Last week when I was cruising the aisles of Whole Foods I found a treasure in a pile of bananas. Hidden beneath the plain Jane normal bananas was a whole hand of baby bananas! I haven’t found a good picture, but each baby banana is about as long as an adult finger. There are 15 to 20 bananas in each bunch, and when they are ripe the skin is very spotted.
I grabbed the last hand of baby bananas even though they were a bit pricey because I haven’t had these little things since I was in Mexico for a mission trip at age fifteen. The missionary there roasted them with brown sugar and served them for breakfast. They were so good I have been wanting to try them again for twelve entire years.
So I bought them. And I roasted them. And David and I ate them up in a hurry. They were the perfect size for his chubby little fists and we had quite a bit of fun feeding them to each other.
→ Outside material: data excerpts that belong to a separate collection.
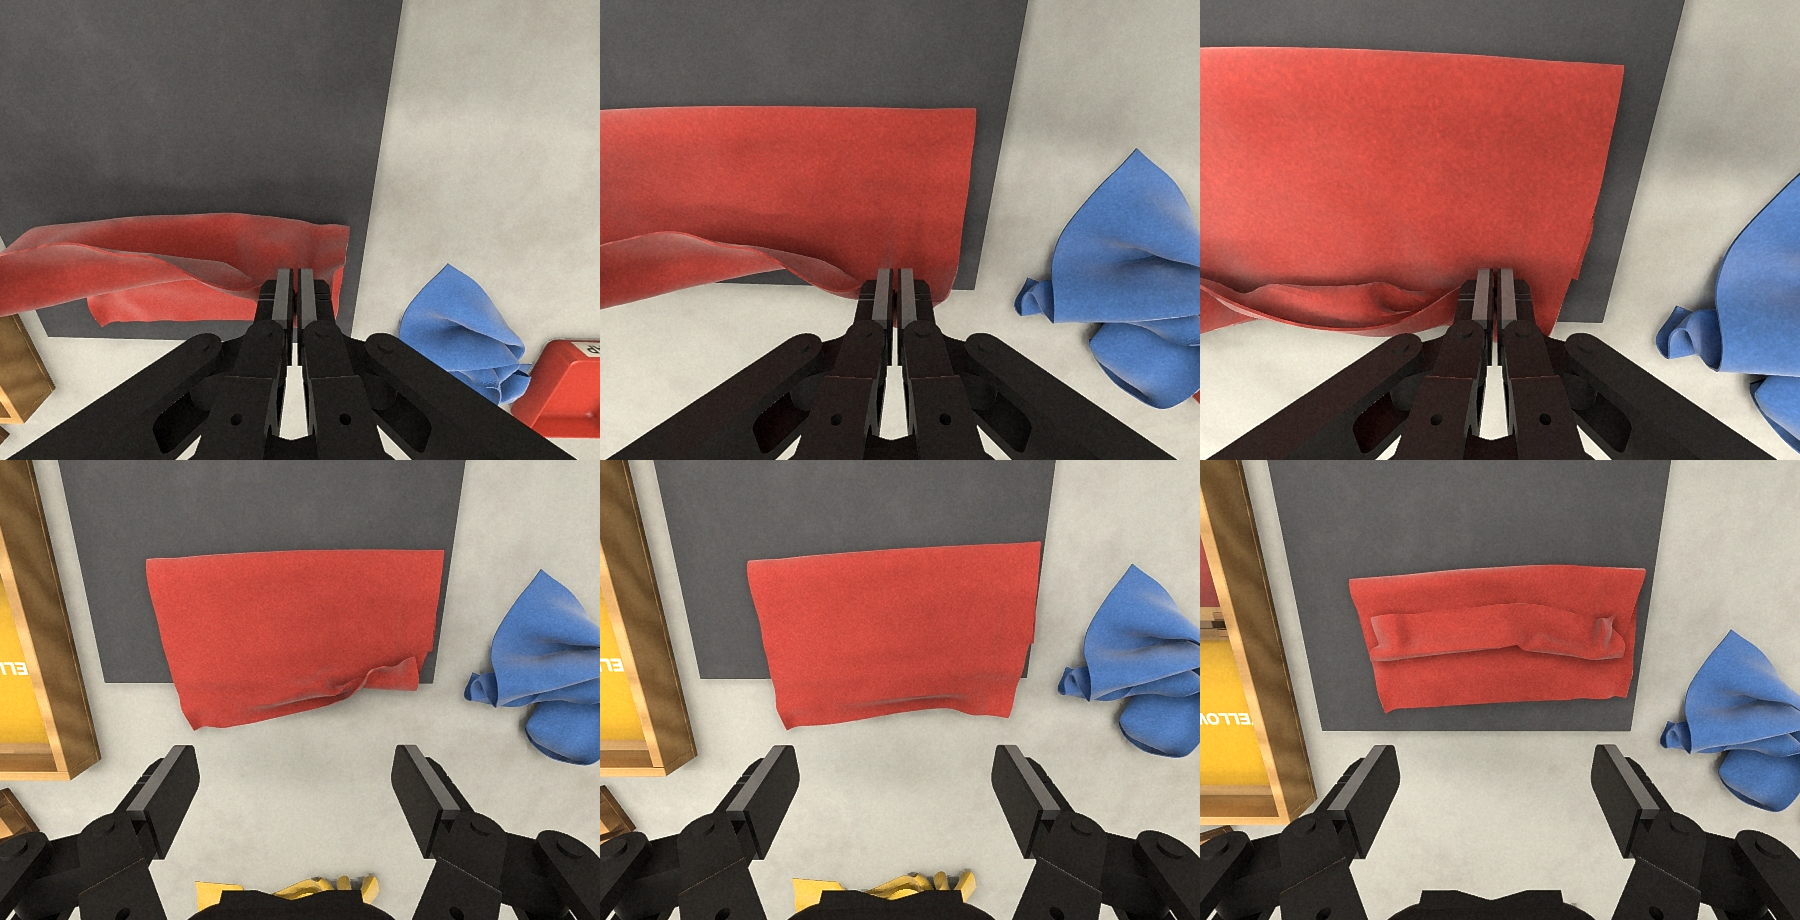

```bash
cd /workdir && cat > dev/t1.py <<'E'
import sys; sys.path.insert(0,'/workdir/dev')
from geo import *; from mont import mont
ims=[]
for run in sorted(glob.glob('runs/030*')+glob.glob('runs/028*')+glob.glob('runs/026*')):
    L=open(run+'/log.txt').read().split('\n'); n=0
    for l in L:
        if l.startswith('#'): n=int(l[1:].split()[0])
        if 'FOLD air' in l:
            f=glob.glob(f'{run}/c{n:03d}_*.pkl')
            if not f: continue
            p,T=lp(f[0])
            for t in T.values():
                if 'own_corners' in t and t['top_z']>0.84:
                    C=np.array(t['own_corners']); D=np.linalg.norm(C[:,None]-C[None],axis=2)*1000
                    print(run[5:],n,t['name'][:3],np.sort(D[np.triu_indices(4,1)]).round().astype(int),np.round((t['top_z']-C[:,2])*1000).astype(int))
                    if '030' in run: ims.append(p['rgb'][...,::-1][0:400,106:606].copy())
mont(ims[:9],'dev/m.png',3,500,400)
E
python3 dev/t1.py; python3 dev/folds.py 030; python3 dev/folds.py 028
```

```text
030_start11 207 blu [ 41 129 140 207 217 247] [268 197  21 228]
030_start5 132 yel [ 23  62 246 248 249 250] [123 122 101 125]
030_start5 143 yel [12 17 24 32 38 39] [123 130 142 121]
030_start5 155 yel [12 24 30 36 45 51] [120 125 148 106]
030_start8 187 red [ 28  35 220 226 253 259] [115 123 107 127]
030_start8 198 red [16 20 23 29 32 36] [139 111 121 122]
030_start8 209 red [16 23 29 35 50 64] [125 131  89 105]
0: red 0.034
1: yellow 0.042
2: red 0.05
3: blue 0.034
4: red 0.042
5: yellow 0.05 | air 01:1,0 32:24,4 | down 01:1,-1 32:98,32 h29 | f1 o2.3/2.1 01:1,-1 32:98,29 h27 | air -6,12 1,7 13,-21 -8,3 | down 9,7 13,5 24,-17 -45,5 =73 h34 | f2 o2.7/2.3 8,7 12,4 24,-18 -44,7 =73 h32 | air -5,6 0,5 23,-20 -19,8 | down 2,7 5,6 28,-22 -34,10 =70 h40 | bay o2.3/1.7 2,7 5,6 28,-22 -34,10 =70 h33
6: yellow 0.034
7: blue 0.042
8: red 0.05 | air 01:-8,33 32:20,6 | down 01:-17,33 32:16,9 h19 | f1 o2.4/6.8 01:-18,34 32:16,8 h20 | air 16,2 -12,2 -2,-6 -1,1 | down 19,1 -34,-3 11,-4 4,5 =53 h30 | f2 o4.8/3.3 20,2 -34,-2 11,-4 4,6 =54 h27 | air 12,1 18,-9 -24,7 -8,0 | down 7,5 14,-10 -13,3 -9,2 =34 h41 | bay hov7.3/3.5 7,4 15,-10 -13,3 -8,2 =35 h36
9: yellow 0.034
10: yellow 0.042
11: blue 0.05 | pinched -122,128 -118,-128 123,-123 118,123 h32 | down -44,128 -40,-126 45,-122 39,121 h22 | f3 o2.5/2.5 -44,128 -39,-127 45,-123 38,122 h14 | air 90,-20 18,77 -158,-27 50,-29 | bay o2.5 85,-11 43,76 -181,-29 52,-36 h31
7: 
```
If you are cooking with older kids, this is a great recipe for them to make on their own. The bananas can be cut with a table knife, so except for putting them in the oven, this should be a completely safe recipe for your budding chefs.
Roasted Baby Bananas
1 bunch baby bananas
1/8 c. sugar
juice from half of a lime
1 tbsp butter, cut into small chunks
1 tsp. Pumpkin Pie spice
1. Preheat the oven to 350 degrees.
2. Peel the bananas. Cut them in half lengthwise and lay the halves in a glass baking dish.
3. Sprinkle the bananas with the sugar, lime juice, butter and Pumpkin Pie spice.
4. Bake the bananas for 20 to 25 minutes, or until fork tender.
Serve hot over pancakes, French toast, or ice cream. Yum!